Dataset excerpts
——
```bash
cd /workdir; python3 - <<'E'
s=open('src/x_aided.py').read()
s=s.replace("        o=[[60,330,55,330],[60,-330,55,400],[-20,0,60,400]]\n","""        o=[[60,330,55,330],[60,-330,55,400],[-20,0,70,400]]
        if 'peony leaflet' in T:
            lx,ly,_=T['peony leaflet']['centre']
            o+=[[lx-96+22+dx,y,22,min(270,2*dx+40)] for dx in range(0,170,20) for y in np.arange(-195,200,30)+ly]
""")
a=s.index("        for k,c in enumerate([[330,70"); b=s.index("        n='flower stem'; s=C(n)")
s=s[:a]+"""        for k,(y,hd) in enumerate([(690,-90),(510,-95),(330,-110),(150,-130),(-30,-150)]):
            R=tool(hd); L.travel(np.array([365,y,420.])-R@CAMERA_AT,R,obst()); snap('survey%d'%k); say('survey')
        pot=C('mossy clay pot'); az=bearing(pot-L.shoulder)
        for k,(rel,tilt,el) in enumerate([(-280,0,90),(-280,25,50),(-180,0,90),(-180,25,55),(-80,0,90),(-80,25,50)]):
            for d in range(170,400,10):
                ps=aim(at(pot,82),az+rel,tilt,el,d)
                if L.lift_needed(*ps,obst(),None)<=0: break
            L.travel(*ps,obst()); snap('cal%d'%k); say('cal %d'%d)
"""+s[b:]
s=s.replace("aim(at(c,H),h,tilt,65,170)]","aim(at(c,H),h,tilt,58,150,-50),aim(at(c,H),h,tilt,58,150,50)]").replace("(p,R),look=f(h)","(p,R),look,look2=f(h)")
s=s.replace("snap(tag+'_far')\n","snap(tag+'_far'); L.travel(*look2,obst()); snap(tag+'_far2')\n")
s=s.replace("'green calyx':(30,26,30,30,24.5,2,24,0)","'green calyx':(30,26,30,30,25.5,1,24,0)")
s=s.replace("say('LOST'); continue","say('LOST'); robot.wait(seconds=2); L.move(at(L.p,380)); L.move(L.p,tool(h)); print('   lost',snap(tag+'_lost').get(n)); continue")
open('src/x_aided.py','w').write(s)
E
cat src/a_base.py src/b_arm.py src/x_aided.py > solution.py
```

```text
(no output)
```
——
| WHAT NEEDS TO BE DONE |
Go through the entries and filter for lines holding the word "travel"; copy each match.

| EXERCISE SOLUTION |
            R=tool(hd); L.travel(np.array([365,y,420.])-R@CAMERA_AT,R,obst()); snap('survey%d'%k); say('survey')
            L.travel(*ps,obst()); snap('cal%d'%k); say('cal %d'%d)
s=s.replace("snap(tag+'_far')\n","snap(tag+'_far'); L.travel(*look2,obst()); snap(tag+'_far2')\n")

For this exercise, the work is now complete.